第一次读《三国演义》,是本破破烂烂当的书,是我用三天的午餐口粮(大约六两大米外加三块红薯)贿赂同学借来的。
饿着肚子读的,因而印象特别深刻。
少时在我的认知里,人,只有好坏之分。要么好人,要么坏人。曹操集团的,都是坏人,而刘备集团的,绝大多数都是好人。至于孙权那帮子孙子,可以无视。“张关赵马黄”,成了我生命中的偶像。
此后,在初中、高中阶段,依然借同学的《三国演义》来读,不断重温那些耳熟能详的情节,认识也渐渐深化了一些,比如成语典故鞠躬尽瘁,死而后已、孜孜不倦、一马当先、大器晚成、饱学之士、兵贵神速、偃武修文、晏然自若、探囊取物、义不容辞、偃旗息鼓、天翻地覆、不识时务、不可多得、对症下药、赴汤蹈火、画饼充饥、矫枉过正、势不两立、丧家之犬、不毛之地、张牙舞爪、不得已而为之、兵临城下、绥怀开导、不成体统、成群结队等等,都出自这一时期。
英雄辈出、文韬武略,多么辉煌的时代。可以说,三国英雄,一直激励着一代又一代的人。
直到后来看了《三国志》,又看《后汉书》《晋书》《蜀阳国志》等,却越看越迷茫,越看越糊涂。蓦然回首,才发现历史像一条装饰着吊坠的花格子裙子,无以复加的功能化,已经超出了一块土布所承载的负荷。在我们津津乐道的背后,三国,除了英雄气概,除了文韬武略,还充满了杀戮、血腥和痛苦的呻吟。
(注)文中插图由“家薛金”绘
客官,你想想啊:
自公元184年黄巾之乱起,到公元280年东吴孙皓降晋,也仅仅96年,这段历史时期,相对于中国几千年的文明史来讲,只能算惊鸿一瞥。但这段历史就是如此地家喻户晓,达官贵人、贩夫走卒、平民土匪,都津津乐道,几乎超过了任何一个朝代、任何一件历史事件。三国故事,融入了中国的传统文化,融进了中国人的血脉。古代,如此;现代,亦如此,甚至还对世界文化产生着巨大的张力。
太不正常了!
汉桓帝永寿三年(157),中国有1067万多户,5648万多人。经黄巾起义、军阀混战,《后汉书。桓帝纪》载“豫州饥死者什四五,至有灭户者”。
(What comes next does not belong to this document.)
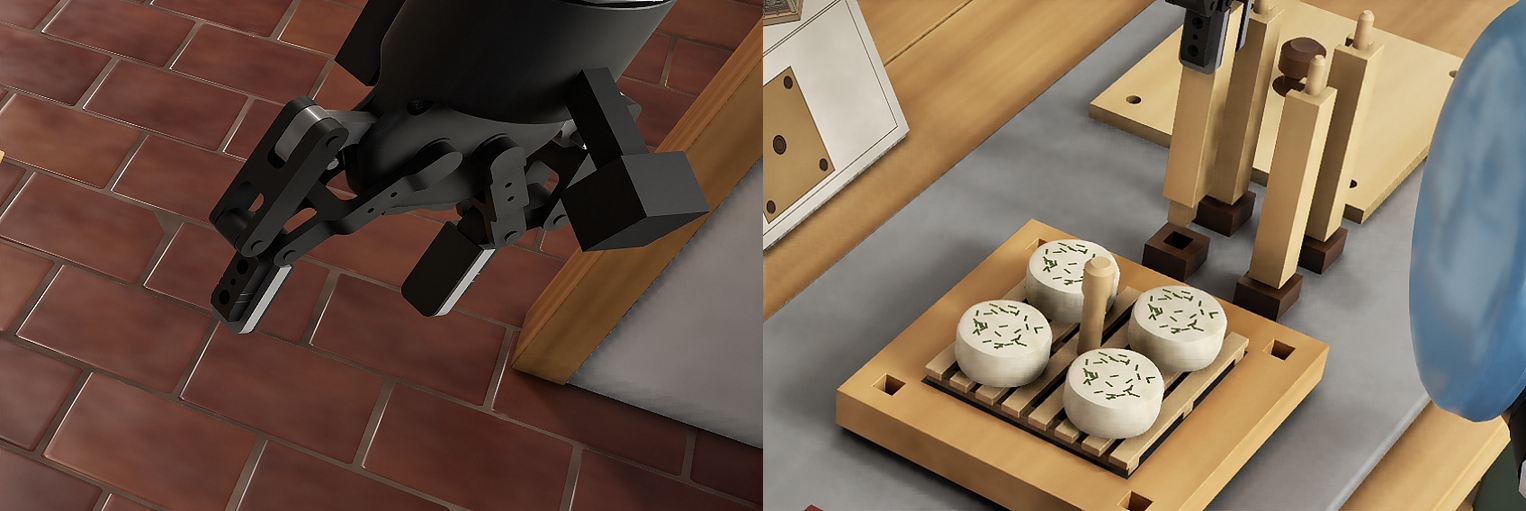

那么,军阀混战后全国人口究竟减少了多少?曹操有一首诗,叫《蒿里行》,最后几句是这样描写当时的情景的:
淮南弟称号,刻玺於北方。
铠甲生虮虱,万姓以死亡。
白骨露於野,千里无鸡鸣。
生民百遗一,念之断人肠。
如果按照曹操的说法,人口锐减,只有1%的人还活着,那么仅剩下56万多人。显然这种算法是不合情理的,1%仅仅是曹操的猜度。但从他的估计中,我们一斑窥豹,人口锐减的程度已经触目惊心了。
公元265年,三国人口总计才767万。晋武帝太康元年(280年)三国复归一统,中国人口只有1600万多人了。与公元157年相比,在123年间,不增反降,少了4048万人。
难怪很多人惊呼,华夏一族,几近灭绝。
4000多万人啊!人到哪里去了?
《三国志》中董卓传的记载:公元192年,董卓部将李隺、郭汜攻破长安,“时三辅民尚数十万户,隺等放兵劫略……人民饥困,二年间相啖食略尽。”《晋书》记载 ,“人相食啖,白骨盈积,残骸余肉,臭秽道路。”
两部史书的记载都近乎惊悚,残缺不全的死尸,一堆堆凌乱的白骨,到处充满腐尸的臭味,远处不时传来乌鸦的叫声,令人毛骨悚然,这种人间地狱的惨景,也只有在欧美的恐怖片中才能看。
原来如此,但不仅仅如此。
在三国鼎足之势还没有形成之前,屠城,是三国枭雄们惯用的手段。
董卓派遣军队到百姓正在赶集的阳城,大肆抢掠,男子被统统砍头,驾着死者的车子和牛,将抢来妇女、财物装在车上,把砍下的头颅挂在车辕上,“马前悬人头,车后载妇女”,喊着万岁的口号,驱车回洛阳,说是讨贼获得的战利品。董卓下令把这些头颅烧掉,抢来的妇女被分配给士兵为婢妾。
曹操部进攻徐州被陶谦的军队阻挡,前进不得,便南向攻掠州县,坑杀百姓数万,竟至“江淮间空尽,人民相食”。
曹操还在泗水坑杀男女数万口,尸体把河道都堵塞了。